I am wanting to build a world with a strong retail presence, and became interested in the Information Desk at Selfridge's.
This was not the simple standard store information desk, where you ask directions or make enquiries regarding the store itself. Nope, apparently, this information desk, was an information desk for all information, like the old-timey equivalent of Google, but not where you'd expect it.
Selfridge's is a famous department store in London. Anyway, on the TV show Mr. Selfridge, set in the 1910s, based on the founder of the store, the store's Information Bureau allowed one to "discreetly enquire" regarding a person's debt, where they'd been across Europe, as well as more mundane requests such as a translation for French phrase. (The desk ran much longer than the 1910s, at least through the 1930s).

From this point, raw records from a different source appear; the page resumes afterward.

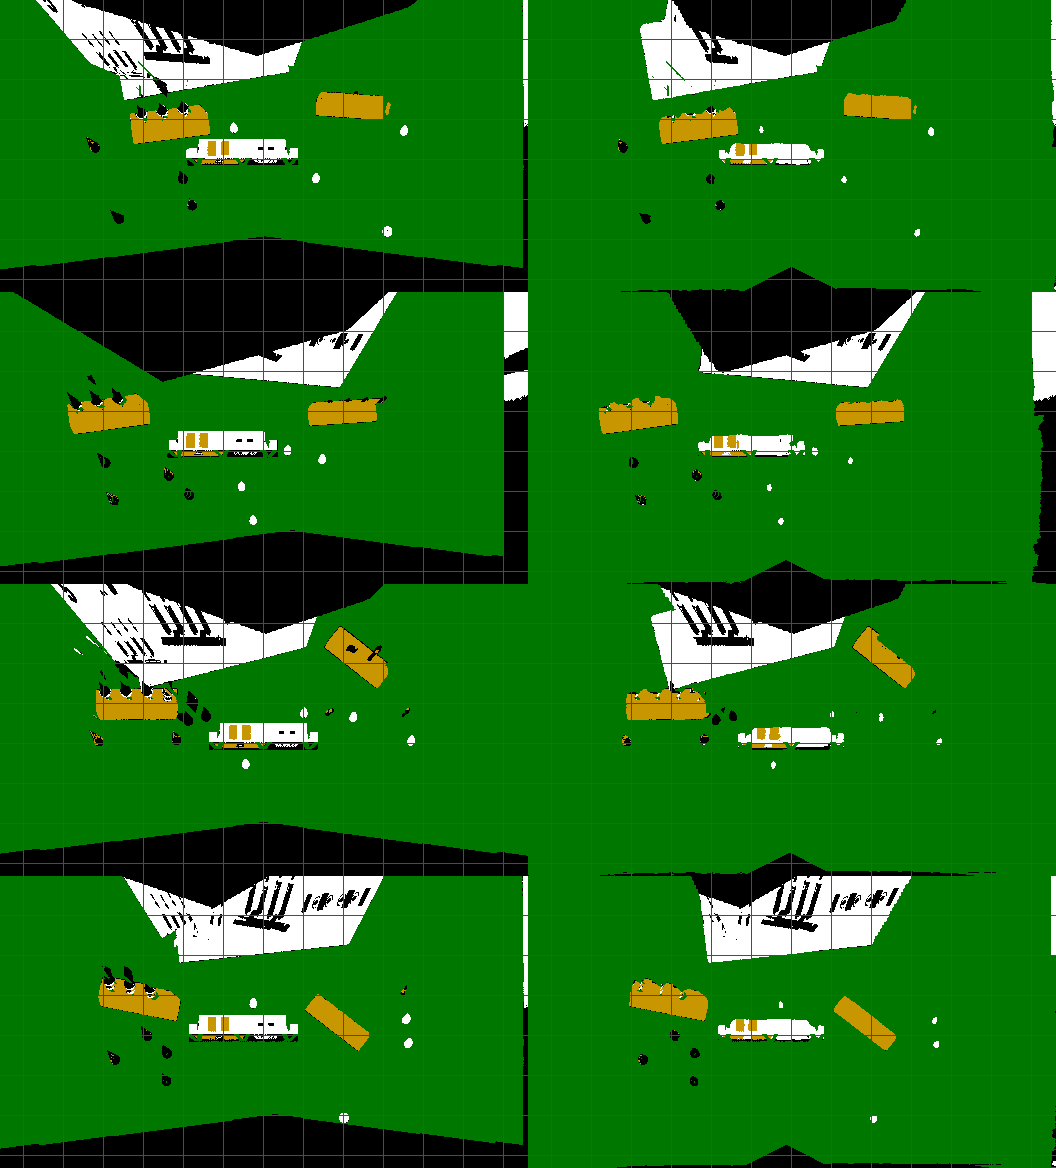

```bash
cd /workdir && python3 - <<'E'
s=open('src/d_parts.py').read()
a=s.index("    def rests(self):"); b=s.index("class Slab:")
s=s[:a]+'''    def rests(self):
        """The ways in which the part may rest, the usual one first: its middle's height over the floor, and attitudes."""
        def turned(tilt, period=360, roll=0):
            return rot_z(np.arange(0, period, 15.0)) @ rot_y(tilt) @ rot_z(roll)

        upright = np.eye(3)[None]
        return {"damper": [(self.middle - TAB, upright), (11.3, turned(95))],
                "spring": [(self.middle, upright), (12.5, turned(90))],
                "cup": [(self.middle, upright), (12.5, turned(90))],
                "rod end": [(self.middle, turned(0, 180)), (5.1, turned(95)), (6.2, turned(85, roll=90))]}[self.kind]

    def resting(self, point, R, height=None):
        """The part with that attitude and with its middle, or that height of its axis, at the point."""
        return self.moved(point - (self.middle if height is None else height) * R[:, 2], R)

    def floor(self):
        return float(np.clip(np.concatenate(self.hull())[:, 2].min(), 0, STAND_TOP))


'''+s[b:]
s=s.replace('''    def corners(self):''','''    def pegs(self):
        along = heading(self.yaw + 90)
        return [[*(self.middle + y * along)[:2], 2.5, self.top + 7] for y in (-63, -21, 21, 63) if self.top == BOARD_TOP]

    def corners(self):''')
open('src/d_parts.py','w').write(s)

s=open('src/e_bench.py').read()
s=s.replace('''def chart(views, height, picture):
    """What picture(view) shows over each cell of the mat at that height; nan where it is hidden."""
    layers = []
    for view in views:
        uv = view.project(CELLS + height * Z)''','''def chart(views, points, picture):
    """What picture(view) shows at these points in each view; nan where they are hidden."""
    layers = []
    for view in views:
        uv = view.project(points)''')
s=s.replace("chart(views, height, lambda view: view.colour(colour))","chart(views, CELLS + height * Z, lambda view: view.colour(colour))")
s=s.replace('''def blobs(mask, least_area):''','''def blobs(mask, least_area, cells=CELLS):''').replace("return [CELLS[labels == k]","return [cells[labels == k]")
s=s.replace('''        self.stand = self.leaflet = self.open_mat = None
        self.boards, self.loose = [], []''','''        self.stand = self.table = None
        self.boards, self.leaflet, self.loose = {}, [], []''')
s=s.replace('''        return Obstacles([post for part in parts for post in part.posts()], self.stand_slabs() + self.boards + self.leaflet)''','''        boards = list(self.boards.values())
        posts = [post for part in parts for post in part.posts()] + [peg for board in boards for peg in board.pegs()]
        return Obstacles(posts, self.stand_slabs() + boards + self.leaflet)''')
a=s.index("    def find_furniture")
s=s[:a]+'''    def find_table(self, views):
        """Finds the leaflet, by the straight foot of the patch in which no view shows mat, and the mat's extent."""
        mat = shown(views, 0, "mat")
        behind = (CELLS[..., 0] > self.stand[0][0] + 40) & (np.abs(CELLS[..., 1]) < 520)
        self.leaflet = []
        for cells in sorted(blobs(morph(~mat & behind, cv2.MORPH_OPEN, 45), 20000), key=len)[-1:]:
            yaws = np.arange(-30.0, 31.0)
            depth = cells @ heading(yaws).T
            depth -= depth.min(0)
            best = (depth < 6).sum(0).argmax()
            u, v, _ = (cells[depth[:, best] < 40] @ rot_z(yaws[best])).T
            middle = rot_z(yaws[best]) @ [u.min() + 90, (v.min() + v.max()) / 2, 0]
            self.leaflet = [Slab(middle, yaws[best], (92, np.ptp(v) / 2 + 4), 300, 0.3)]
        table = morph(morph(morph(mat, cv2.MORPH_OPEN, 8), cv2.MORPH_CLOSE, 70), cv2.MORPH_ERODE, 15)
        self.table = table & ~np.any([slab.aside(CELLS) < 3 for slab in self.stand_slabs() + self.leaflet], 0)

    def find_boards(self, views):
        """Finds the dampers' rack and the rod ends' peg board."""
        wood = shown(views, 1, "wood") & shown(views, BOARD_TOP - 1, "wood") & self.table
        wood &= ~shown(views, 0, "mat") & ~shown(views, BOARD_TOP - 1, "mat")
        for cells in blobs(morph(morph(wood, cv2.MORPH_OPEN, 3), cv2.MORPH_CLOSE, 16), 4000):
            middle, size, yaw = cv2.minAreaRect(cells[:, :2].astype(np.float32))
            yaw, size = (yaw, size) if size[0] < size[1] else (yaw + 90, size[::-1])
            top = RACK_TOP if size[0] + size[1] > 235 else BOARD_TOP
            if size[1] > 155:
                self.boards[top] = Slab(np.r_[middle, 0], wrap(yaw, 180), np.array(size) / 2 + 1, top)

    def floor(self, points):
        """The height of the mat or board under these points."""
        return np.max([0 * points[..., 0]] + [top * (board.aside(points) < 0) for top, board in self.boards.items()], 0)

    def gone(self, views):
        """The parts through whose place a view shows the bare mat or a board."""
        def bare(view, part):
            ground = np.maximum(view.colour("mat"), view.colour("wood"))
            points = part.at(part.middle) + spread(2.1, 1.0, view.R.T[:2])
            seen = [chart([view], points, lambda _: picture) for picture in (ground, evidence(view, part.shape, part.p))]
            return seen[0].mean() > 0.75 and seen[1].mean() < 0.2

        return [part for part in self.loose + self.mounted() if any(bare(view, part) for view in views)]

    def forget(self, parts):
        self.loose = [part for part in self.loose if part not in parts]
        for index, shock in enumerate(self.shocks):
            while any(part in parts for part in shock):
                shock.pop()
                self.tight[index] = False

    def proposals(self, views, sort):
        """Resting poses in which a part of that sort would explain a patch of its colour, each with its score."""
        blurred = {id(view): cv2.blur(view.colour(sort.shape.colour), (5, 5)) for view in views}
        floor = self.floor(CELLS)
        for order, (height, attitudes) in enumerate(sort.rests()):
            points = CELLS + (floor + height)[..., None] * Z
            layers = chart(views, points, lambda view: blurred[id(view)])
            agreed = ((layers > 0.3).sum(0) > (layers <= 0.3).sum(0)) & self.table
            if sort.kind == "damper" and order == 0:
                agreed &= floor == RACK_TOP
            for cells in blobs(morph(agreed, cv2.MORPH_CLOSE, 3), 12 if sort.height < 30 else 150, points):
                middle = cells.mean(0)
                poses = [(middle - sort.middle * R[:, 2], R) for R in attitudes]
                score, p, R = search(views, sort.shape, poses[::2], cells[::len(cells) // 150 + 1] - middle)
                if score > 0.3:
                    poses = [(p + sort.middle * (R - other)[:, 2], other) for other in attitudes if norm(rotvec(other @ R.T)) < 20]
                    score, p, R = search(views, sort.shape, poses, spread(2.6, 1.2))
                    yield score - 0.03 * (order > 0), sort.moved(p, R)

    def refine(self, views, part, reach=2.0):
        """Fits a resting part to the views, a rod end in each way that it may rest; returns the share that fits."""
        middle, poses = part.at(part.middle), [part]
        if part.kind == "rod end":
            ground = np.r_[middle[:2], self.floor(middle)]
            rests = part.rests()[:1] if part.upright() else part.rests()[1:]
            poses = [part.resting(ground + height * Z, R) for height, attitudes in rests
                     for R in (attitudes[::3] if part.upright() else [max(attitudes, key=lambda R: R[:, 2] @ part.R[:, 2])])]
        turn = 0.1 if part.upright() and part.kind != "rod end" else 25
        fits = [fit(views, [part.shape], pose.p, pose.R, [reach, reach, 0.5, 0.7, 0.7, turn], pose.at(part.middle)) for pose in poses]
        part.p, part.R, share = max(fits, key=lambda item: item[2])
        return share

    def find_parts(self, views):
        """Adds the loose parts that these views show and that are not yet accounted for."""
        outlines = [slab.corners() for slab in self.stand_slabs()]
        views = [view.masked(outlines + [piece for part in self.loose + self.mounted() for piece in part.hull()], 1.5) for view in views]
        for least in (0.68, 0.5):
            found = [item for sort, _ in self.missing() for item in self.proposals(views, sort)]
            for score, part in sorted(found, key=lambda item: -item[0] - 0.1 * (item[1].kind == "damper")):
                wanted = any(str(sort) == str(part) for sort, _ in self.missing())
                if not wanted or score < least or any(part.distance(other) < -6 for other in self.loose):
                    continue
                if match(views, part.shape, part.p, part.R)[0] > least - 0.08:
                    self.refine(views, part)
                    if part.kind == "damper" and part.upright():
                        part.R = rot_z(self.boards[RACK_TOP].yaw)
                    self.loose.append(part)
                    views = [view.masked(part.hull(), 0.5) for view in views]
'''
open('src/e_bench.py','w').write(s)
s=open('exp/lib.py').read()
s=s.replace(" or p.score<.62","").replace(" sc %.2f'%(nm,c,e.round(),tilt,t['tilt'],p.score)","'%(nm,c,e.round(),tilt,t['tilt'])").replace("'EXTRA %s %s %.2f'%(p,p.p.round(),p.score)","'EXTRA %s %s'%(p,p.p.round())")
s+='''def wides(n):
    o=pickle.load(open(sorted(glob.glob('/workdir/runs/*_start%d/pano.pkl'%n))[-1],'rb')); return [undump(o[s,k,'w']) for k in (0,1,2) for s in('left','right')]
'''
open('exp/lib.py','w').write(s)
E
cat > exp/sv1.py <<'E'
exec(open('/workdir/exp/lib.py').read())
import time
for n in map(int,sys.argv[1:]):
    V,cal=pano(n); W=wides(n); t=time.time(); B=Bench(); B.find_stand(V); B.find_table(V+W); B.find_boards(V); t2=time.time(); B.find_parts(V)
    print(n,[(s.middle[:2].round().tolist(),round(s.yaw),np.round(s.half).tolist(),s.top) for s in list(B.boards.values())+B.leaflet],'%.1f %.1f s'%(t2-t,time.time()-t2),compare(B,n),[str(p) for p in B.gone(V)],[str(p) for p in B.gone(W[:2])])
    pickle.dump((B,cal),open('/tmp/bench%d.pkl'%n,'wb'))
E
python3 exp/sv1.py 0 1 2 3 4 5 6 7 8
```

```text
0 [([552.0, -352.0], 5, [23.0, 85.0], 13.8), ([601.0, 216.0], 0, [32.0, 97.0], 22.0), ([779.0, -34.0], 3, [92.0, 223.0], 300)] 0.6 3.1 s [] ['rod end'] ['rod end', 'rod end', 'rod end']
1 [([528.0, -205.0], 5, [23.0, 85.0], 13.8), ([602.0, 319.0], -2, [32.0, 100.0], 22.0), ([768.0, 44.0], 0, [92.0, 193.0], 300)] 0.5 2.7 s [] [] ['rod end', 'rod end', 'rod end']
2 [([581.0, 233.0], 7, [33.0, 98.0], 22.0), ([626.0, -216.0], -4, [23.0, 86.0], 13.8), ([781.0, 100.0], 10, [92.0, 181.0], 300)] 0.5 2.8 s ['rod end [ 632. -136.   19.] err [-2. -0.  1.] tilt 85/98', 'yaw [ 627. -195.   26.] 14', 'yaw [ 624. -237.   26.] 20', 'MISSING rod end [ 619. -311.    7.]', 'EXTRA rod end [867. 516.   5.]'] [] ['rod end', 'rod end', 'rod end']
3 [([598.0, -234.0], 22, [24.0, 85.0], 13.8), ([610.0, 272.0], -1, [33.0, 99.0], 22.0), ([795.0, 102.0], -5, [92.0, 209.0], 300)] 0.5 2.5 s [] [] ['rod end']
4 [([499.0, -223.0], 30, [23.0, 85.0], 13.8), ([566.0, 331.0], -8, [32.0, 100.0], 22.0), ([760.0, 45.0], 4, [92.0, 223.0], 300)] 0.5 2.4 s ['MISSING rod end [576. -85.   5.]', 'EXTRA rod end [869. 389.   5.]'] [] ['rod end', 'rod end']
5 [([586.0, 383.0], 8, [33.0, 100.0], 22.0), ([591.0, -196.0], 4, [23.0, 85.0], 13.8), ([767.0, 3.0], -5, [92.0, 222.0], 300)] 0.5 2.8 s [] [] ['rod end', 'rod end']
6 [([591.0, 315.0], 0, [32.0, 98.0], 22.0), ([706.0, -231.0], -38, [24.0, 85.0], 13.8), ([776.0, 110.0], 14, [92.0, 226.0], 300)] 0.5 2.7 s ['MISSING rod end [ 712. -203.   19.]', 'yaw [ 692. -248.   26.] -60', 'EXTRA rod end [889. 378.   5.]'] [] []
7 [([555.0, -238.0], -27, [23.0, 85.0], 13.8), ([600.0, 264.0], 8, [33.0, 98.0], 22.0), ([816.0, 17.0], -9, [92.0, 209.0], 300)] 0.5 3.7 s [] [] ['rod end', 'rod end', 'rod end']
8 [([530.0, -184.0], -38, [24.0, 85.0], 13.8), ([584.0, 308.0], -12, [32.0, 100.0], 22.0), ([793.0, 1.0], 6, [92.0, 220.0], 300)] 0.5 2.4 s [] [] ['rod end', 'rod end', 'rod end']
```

According this article, their "information bureau" answered questions on everything "from the age of the King to tricky Times crossword puzzle clues." If they didn't have the answer, they could tell you where to get it. And in this one: "For years the store ran its own private Information Bureau, equipped with more books than the average local library and a trained staff dedicated to finding answers to literally any question a customer might put to them." The idea was, no matter what the question, this desk would find you an answer.
I am totally fascinated by this, and want to build something similar in my world (it seems akin to low-level detective work, in some cases), but I need to know more about how out-of-place "information desks" may have worked this way in our world in order to sync it with reality. I am looking for ANY "all information" research desk (not just the one at Selfridge's) that was in an unexpected place. Selfridge's was the one that came to mind, but I am sure that there are others out there. I was hoping that there might be other examples of "out-of-place" or unexpected research desks. Although, will say, want to make it in a retail setting. Does anyone know how they might have worked and could point me in the right direction?
Just for reference, I am building this in a time period not unlike the Renaissance, but with better access to books and printing (more akin to WWI era in that respect) but without radio. So I want to build an "all information" desk, using real-life analogues to start with.